Refinancing a mortgage means you're replacing your existing home loan with a new one, ideally with a lower interest rate. With rates around double what they were in 2020, refinancing may not be the best option for anyone who took out their existing mortgage before the Fed began its aggressive rate hike schedule.

"For borrowers who refinanced during the historically low rates from 2020 to 2022, it might not make sense to refinance in the current rate environment," says Idziak. "However, borrowers that can take advantage of the increase in home values over the last few years may still find it advantageous to refinance in order to tap equity in the home or to remove private mortgage insurance."

There are other scenarios in which refinancing might prove beneficial, such as:

  • If you want to pay off your mortgage sooner. Refinancing your home loan from a 30-year to a 15-year term could potentially result in significant overall cost savings, despite higher interest rates. Shorter loan terms tend to have lower interest rates than mortgages with longer terms.
  • If you have an adjustable-rate mortgage (ARM). Homeowners with adjustable rate mortgages (ARMs) who face the potential of fluctuating monthly payments might consider transitioning to the stability of a fixed-rate mortgage.
  • If you want a lower interest rate. Some homeowners may still have higher interest rates on their existing mortgages than lenders currently offer. For example, they may have secured their mortgage when rates were high in the past, or perhaps a lower credit score at the time of their loan application resulted in a high-interest mortgage.

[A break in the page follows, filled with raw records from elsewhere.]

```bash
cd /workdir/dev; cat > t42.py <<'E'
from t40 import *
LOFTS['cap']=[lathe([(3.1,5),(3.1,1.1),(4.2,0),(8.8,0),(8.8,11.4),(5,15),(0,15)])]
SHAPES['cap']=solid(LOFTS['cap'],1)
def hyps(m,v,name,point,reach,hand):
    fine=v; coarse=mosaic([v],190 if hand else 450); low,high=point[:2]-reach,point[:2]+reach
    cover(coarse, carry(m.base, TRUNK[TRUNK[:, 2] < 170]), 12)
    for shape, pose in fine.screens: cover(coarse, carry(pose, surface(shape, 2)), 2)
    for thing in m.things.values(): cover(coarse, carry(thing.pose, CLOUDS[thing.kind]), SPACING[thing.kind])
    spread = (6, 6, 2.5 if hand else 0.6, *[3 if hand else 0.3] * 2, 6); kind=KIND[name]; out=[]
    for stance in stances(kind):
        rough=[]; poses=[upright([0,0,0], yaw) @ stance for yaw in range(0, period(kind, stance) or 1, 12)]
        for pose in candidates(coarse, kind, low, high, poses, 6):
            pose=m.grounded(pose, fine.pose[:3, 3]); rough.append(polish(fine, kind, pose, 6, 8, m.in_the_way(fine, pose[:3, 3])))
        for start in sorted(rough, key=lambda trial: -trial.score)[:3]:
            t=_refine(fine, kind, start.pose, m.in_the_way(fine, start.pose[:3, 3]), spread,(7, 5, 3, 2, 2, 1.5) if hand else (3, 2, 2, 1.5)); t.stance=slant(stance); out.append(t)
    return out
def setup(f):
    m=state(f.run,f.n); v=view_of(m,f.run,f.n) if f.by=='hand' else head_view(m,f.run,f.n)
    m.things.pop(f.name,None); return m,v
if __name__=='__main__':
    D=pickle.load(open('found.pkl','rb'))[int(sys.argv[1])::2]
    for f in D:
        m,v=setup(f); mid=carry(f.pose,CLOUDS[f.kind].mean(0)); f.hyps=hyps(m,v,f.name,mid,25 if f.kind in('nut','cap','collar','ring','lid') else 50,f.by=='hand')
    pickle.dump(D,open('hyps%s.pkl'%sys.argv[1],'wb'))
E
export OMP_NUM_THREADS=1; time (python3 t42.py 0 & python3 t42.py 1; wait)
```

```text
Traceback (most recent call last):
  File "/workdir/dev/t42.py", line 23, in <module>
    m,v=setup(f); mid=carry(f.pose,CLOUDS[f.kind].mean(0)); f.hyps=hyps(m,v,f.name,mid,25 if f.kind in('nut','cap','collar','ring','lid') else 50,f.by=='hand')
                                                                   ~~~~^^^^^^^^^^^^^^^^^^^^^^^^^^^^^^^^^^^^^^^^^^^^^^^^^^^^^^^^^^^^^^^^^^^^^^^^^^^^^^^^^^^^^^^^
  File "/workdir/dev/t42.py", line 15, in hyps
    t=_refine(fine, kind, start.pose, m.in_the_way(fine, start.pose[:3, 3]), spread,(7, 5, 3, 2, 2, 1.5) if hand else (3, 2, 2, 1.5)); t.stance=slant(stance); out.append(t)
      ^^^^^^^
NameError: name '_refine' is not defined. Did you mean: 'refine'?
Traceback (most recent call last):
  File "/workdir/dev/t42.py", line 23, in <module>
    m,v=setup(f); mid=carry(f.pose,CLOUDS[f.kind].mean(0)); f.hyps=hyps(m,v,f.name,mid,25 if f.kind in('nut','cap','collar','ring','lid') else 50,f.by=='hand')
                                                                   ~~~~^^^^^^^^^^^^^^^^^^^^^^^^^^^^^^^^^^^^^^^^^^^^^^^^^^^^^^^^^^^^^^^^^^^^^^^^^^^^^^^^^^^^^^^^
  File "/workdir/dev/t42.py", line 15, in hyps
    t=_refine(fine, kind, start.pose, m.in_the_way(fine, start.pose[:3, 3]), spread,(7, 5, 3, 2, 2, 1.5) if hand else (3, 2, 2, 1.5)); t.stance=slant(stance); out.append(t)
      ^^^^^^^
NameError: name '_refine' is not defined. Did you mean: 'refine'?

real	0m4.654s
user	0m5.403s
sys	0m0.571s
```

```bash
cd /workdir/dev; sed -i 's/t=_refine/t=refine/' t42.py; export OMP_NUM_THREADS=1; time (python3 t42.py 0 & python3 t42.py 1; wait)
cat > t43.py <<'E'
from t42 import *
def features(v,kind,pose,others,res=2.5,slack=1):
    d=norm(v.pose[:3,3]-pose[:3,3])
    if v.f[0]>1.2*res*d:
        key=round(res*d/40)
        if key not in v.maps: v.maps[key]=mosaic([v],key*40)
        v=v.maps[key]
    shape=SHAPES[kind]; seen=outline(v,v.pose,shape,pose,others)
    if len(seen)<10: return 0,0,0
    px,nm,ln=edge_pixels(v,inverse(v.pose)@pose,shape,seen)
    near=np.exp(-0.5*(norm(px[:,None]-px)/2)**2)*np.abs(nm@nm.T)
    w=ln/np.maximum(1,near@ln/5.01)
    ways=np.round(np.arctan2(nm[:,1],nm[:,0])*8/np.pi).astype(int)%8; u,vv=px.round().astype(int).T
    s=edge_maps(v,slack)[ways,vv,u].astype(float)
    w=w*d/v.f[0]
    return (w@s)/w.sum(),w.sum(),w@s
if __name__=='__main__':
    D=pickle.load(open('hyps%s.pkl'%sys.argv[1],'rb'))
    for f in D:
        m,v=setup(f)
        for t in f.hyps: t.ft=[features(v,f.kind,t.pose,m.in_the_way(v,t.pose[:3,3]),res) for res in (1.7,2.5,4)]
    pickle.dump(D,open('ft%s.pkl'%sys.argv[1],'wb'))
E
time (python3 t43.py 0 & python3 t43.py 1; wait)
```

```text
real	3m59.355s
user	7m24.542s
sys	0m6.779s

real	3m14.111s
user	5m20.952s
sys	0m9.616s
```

Explore your mortgage refinancing options here to see if it makes sense to act now.

The bottom line

Watching interest rate trends can help homebuyers and homeowners better understand the market so they don't make decisions blindly. But attempting to time the market isn't always the best strategy for any type of investing, including real estate. Base your choice on your budget and goals and before you make a decision, do your due diligence and run the numbers to determine how much you'll pay and what you could save.